• Quick note - the problem with Youtube videos not embedding on the forum appears to have been fixed, thanks to ZiprHead. If you do still see problems let me know.

good sci-fi?

Something to stir up endless arguments. I recall being in a bookstore and talking with several sci-fi readers. I mentioned that I liked Harlan Ellison. One fellow virtually sneered, "I don't read SOFT science fiction!"

Hehe- I like Dr. Asimov's idea; a good story is a good story.
 
steinhenge said:
I don't think anyone has mentioned Connie Willis yet, but I may have easily missed it if they have.

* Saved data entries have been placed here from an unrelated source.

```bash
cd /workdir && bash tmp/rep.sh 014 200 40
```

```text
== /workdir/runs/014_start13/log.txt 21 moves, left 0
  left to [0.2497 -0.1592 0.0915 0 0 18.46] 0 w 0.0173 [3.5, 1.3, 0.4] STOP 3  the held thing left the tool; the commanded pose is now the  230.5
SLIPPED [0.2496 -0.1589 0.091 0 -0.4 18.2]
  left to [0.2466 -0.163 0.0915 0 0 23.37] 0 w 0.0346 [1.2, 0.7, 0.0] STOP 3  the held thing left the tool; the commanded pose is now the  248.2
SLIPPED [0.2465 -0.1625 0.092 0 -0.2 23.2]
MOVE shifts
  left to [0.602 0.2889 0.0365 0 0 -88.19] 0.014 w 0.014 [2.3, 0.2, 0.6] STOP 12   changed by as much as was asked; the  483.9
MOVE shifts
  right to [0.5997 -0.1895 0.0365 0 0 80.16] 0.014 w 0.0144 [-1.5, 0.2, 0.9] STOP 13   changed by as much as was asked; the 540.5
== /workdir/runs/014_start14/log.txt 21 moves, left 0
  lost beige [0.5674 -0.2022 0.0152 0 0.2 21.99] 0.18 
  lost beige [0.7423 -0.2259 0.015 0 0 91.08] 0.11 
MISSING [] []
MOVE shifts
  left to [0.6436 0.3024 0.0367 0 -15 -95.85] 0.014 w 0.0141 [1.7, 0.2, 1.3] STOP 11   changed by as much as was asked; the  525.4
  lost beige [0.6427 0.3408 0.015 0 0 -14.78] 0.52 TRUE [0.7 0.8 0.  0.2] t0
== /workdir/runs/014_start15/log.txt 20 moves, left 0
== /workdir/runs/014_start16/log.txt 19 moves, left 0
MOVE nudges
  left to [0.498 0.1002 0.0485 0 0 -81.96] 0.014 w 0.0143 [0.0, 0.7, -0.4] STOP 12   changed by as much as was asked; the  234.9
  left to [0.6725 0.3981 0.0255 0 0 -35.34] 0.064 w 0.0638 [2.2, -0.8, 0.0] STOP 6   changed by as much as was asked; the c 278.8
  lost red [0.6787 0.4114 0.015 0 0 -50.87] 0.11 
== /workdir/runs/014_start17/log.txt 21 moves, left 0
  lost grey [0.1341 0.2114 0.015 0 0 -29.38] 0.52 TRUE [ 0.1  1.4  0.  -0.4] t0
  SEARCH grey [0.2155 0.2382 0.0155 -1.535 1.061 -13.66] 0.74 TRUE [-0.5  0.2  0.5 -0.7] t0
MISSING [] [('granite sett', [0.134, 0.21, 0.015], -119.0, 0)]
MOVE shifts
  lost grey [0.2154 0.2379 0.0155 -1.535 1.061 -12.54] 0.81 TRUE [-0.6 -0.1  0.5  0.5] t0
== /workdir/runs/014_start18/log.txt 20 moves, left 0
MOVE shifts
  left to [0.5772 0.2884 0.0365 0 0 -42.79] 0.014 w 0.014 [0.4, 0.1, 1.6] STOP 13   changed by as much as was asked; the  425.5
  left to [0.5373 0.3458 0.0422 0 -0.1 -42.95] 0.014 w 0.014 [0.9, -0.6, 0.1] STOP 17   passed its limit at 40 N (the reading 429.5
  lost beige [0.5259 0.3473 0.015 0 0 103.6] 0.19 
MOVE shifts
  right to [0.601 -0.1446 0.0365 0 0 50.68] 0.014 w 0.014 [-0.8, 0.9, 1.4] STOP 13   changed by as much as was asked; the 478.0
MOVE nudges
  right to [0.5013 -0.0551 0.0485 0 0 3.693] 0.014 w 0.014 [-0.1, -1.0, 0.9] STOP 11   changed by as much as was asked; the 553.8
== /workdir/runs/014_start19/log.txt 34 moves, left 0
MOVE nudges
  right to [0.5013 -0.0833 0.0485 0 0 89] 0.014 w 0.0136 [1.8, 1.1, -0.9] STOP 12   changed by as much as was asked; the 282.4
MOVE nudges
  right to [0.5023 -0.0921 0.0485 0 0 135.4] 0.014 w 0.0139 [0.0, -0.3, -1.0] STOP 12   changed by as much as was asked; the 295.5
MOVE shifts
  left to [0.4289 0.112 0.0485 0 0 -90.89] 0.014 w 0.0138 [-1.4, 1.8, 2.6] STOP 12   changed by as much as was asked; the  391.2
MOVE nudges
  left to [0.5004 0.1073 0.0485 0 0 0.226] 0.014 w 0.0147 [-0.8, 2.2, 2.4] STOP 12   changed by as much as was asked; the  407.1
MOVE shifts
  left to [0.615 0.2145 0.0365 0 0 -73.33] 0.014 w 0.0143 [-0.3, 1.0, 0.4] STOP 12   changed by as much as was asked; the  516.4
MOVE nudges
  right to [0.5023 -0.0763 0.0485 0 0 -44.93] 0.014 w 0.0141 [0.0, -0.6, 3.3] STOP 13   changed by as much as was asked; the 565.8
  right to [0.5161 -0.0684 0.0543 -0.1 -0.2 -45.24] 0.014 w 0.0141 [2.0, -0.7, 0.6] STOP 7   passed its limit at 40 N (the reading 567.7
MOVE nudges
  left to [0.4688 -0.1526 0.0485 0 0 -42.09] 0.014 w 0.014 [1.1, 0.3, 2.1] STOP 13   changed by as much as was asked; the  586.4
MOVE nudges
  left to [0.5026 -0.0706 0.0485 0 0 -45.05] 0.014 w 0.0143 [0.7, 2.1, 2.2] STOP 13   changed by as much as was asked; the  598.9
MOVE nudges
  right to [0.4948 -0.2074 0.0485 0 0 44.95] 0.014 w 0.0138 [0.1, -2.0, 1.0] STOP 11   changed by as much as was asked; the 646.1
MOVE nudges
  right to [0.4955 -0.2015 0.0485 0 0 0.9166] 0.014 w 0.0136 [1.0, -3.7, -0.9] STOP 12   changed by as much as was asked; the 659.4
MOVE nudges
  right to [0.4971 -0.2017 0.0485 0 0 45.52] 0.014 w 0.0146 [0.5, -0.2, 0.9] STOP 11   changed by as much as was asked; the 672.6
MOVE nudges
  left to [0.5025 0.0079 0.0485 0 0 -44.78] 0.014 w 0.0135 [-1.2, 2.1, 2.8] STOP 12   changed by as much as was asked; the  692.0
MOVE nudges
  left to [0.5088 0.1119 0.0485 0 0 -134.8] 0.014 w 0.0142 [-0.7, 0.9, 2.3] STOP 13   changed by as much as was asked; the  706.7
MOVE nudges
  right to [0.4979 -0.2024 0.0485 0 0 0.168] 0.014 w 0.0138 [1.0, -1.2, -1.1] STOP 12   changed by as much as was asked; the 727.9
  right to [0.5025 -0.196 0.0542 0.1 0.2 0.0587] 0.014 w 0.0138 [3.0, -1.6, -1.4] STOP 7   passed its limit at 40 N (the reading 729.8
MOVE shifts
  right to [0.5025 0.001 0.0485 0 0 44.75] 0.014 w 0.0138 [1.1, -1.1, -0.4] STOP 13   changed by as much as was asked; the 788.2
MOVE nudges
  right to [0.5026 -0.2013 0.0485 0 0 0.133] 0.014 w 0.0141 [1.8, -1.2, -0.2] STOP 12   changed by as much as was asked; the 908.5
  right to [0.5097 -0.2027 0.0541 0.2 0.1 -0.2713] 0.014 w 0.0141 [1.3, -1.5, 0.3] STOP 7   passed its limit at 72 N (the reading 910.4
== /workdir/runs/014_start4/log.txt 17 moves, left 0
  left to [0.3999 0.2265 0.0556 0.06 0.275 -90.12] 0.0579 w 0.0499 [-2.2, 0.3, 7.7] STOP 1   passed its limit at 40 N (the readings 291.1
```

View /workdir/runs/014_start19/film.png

Connie Willis is damn good. I like her a lot. However, the people who like her seem to be the same people who like P.G. Wodehouse. I happen to be a member of this group. A lot of people are not.
 
epepke said:


Connie Willis is damn good. I like her a lot. However, the people who like her seem to be the same people who like P.G. Wodehouse. I happen to be a member of this group. A lot of people are not.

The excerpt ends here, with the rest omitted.